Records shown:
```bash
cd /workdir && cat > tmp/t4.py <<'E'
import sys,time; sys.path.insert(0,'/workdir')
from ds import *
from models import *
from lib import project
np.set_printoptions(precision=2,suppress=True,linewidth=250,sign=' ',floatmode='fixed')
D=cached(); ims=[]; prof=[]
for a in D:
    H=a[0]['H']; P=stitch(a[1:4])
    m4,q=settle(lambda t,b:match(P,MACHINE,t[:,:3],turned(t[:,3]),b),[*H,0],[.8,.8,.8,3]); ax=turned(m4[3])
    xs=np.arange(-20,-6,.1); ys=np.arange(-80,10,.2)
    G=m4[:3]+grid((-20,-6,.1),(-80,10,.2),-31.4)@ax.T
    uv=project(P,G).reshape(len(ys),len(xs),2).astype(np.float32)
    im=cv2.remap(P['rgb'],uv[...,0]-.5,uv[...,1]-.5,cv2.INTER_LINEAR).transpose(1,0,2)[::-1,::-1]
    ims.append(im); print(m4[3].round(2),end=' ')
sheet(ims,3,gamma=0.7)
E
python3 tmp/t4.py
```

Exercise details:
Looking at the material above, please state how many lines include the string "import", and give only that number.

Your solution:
4